My code has a distinct style to it. Some co-workers complain, some love it. No-one can argue with its performance (or my speed in producing it). I write using the entire language, not just the "normal" subset that everyone memorized for technical interviews. I also use a lot of math. A final polish phase to "normalize" code (minimize fringe concepts) is part of my work-flow to avoid consternation from the maintenance team. I want everyone to be happy. Bugs in my code are rare (I am meticulous and bug-paranoid), and I can fix them very quickly. I do not write test cases, but I do write with the debugging interface in mind.
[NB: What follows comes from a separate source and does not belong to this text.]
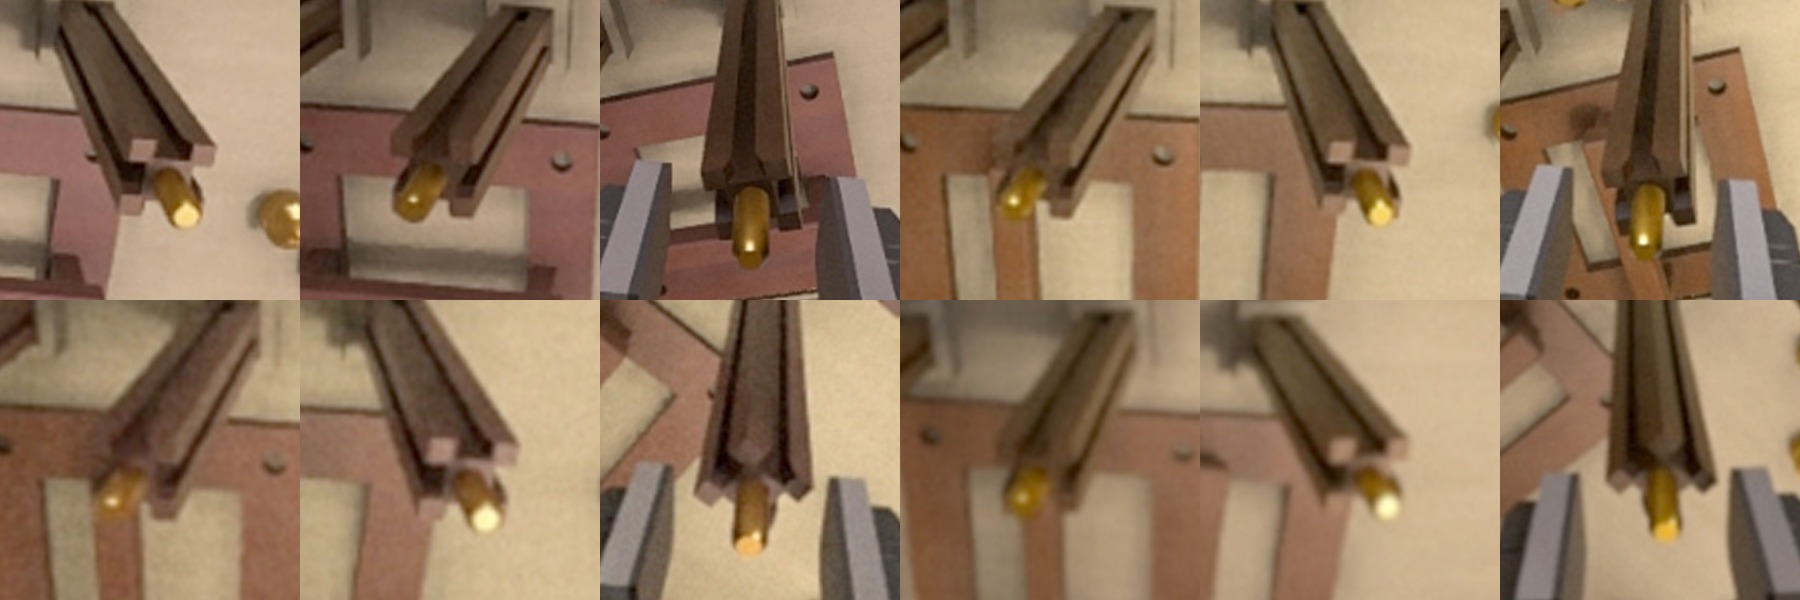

I don't believe ADHD is a disability, I do however believe that individuals with ADHD have to work differently than individuals without. ADHD itself is just a collection of symptoms, and those symptoms are just differences. I am not aware of a chemically ADHD test. Things that are easy for others may be very difficult for those with ADHD. Luckily, things that are very difficult for those without ADHD are sometimes very easy for those with ADHD.
If you have ADHD, it is important to find those difficult things you do well, and design the growth of your career around doing them as often as possible (so others will forgive your growing pain in areas where you are deficient). Anything you're terrible at you'll have to fastidiously practice, or write your own way out of it (make sure that your way is an accepted solution). I keep my ADHD a secret unless specifically asked about it. There are a lot of stigmas attached.